There are around 20 Old Believer households in Argentina, living on farmsteads near Choele Choel in Río Negro Province.

In Uruguay around 15 Old Believer households live in the settlement of Colonia Ofir in the Río Negro Department, and five households live in the settlement of La Pitanga, near Guichón in the Paysandú Department. Initially, Brazilian Old Believers had settled in the vicinity of a Khlysty village on the outskirts of San Javier, but soon became disillusioned with the Khlysty and founded Ofir and La Pitanga. San Javier houses a significant ethnic Russian population, although the San Javier Russian community originates from Voronezh.

Most Old Believers in Bolivia live in the Santa Cruz Department, in the settlements of Toborochi and Esperanza, as well as the cities of Santa Cruz de la Sierra and Ascensión de Guarayos. Some other Old Believers live in the Cochabamba, Beni, and La Paz departments. Old Believers make up around two thirds of Russophones in Bolivia.

Old Believers from Bolivia migrated to Chile in the early 1990s, settling in the vicinity of Futrono, however no Old Believer families remain in Futrono. A few Old Believer households live in the Santiago area.

==Culture==
Old Believers maintain an isolated and rural lifestyle and preserve traditional culture, living on farmsteads in their own villages. They are patriarchal, with men being the heads of household and breadwinners and women taking care of children and the home. Marriage with outsiders is prohibited unless the person converts, although it is common for couples to be from Old Believer communities in different countries. Old Believers prefer self-sufficiency, and avoid buying food from stores, going to restaurants, and borrowing money from banks. They generally do not watch television, but use the internet for communication.

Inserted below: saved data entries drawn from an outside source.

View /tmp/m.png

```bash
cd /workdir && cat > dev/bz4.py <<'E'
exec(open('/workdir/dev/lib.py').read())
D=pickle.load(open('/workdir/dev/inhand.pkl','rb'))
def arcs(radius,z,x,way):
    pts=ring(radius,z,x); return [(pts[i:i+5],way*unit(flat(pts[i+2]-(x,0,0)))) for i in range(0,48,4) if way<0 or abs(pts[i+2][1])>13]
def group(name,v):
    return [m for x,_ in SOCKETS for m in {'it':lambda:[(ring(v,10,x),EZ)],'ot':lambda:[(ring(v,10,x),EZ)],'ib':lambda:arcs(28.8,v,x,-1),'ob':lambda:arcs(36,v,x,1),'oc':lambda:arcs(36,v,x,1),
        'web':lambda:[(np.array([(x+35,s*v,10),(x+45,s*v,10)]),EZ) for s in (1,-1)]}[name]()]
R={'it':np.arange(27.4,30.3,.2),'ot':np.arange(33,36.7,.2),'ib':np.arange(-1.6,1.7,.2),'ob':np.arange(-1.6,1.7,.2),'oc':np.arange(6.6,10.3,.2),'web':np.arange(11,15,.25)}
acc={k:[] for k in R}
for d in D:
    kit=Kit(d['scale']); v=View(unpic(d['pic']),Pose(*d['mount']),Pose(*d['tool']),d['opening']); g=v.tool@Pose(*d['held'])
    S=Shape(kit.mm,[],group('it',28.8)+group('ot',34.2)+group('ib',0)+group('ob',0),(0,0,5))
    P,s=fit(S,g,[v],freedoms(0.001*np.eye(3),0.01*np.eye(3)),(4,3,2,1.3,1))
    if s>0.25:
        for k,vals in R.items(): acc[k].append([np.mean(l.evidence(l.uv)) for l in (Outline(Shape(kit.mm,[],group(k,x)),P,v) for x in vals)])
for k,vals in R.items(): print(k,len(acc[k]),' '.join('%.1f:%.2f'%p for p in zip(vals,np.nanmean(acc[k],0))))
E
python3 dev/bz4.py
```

Women engage in needlework and other crafts, particularly weaving, embroidery, lacemaking, braiding waist belts, and fabric painting. Old Believers wear traditional Russian clothing, including sarafans, headscarves and caps, embroidered shirts, and the obligatory waist belt. Men are bearded.

===Religion===
The Old Believers of South America are priestless and worship on Saturdays and holy days in prayer houses.

===Economy===
Old Believers are traditionally farmers, and have found success at integrating into South American economic life and use advanced agricultural machinery. In Brazil, Bolivia, and Uruguay, they grow soy and corn, and in Argentina they grow fruit and vegetables. They also farm cattle and engage in fishing. According to D. V. Belov, Brazil is the only country where Old Believers hold large amounts of land and engage in large-scale agriculture.

===Education===
Old Believer children generally attend local public schools where required by law. Children are taught Russian within the family and at community classes. Uruguayan Old Believers, who are considered particularly strict, are an exception and do not send their children to local schools.

==Language==
Old Believers speak dialects of Russian; due to their traditional rural lifestyle and isolation from the Russian literary standard, they preserve archaic elements of the Russian language which have disappeared in other communities. The dialect spoken by South American Old Believers has developed independently of other forms of the Russian language, and incorporates some lexemes from Spanish and Portuguese. Most Old Believers speak the language of their adopted country (Spanish or Brazilian Portuguese), with varying degrees of fluency, in order to communicate with outside society. However, Russian is spoken as the daily language.